Timothy Donnelly’s much-anticipated second book of poems, The Cloud Corporation, is an expansive, enveloping work. At 150 pages, it’s three times the size of many trade paperbacks in the genre; some of its poem-length sentences approach 200 words; its lexicon comfortably includes both “bet your ass” and “bewildered anomalies”, and its sources range from The Beverly Hillbillies to Flaubert. In the Wave Press paperback, the title spans, banner style, across the tops of seven title pages, creating a cloud cover of words that, in its conjuring of wispy and ethereal materia poetica, nods humorously to “concrete” poetry and threateningly to any reader or reviewer who would claim to comprehend the book’s topography as from above. Nevertheless, and against the threat to visibility posed by clouds, these are poems that illuminate.
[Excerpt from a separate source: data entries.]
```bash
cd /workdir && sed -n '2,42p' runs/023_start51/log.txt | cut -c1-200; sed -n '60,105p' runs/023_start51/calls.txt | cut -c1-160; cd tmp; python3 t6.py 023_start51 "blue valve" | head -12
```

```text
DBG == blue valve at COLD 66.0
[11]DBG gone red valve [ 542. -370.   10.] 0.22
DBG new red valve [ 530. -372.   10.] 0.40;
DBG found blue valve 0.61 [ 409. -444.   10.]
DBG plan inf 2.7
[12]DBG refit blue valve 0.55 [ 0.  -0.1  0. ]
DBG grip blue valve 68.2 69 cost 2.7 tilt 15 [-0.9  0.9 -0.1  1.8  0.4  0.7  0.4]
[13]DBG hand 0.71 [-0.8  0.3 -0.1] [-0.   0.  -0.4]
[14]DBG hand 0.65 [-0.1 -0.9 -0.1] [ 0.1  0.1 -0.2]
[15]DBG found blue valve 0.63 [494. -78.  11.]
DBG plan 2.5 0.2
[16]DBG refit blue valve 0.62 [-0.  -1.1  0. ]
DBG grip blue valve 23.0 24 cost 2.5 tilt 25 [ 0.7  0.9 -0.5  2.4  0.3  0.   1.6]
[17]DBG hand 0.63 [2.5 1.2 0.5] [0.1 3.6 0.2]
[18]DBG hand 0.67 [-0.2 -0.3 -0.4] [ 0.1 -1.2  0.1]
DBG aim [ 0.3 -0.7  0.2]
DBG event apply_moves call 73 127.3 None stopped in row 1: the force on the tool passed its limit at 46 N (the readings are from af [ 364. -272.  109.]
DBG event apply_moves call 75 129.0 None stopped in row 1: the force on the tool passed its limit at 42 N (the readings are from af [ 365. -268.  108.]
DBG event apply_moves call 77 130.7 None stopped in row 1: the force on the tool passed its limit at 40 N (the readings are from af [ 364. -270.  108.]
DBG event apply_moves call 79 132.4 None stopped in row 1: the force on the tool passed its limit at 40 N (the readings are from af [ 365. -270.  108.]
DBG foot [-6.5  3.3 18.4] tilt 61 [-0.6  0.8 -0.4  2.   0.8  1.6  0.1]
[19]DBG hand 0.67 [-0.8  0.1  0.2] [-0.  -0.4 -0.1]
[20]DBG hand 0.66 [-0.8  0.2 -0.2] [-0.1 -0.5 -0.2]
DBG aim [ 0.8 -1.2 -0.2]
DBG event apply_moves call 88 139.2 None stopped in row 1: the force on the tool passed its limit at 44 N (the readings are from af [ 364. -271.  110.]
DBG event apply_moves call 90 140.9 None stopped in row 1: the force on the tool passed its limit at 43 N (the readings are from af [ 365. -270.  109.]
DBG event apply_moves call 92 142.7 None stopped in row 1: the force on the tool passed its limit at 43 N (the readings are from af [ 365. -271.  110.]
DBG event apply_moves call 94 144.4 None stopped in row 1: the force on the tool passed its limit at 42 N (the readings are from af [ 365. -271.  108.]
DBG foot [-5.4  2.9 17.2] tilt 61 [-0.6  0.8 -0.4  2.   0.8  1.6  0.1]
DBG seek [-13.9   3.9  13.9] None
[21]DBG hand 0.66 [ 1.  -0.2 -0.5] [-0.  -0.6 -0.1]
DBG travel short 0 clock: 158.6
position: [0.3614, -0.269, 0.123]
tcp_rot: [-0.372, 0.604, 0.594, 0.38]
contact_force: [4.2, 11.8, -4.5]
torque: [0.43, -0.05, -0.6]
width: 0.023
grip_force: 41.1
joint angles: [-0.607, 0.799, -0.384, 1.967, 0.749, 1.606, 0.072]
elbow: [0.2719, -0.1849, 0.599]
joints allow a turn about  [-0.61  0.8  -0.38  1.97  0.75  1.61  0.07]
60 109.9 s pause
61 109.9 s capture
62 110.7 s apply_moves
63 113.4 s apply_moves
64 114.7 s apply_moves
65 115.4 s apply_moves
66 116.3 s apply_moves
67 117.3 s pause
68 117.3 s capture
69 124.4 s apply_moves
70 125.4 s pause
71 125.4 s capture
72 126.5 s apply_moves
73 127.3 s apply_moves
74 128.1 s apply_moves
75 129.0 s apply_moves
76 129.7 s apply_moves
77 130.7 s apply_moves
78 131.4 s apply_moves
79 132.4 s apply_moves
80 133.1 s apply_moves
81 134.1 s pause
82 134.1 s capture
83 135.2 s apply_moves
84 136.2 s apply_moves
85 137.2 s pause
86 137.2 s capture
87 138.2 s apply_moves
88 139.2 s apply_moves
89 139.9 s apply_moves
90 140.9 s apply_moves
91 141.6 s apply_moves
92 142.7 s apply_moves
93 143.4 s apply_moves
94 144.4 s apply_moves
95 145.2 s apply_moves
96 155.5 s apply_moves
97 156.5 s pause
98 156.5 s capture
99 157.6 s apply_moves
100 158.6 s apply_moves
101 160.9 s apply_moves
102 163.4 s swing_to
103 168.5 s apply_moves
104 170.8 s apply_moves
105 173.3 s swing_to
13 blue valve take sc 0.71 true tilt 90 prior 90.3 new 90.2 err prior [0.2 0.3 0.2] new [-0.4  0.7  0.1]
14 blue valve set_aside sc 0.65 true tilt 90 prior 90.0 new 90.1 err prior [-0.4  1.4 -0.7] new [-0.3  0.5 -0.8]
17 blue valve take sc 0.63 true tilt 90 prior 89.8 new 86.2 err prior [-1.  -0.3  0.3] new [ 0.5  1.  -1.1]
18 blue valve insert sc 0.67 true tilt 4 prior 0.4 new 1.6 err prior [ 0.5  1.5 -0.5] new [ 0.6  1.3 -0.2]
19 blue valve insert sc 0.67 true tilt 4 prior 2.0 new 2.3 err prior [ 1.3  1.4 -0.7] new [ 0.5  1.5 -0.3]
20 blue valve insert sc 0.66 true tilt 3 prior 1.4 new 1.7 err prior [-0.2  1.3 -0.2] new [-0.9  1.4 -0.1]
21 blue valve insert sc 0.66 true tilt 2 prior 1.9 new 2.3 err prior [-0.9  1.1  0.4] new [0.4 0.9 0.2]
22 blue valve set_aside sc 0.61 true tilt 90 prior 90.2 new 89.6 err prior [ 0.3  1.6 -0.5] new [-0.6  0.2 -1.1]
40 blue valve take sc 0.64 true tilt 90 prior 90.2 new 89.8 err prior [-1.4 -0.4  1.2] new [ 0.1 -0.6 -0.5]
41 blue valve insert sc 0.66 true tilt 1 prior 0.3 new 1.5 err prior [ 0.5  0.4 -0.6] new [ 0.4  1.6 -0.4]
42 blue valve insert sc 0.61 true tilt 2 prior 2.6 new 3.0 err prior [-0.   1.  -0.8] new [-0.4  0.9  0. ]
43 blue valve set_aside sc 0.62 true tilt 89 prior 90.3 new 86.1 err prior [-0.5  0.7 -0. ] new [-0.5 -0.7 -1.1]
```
The volume’s magnum opus is its long title poem, which introduces the cloud corporation as a nearly invisible, inescapable, and all too easily ignored economic and commercial system that smothers and supports us in equal, irritating measures. If there were any doubt, these clouds are not lonely romantic wanderers or fluffy anthropomorphisms, but smog-like domineering forces that separate what they shadow from the sun. Indeed, the poem’s refrain—“the clouds part revealing”—grants knowledge in the small spaces or passages that shed light on a world whose control has been ceded, almost without our noticing, to the power of exchange.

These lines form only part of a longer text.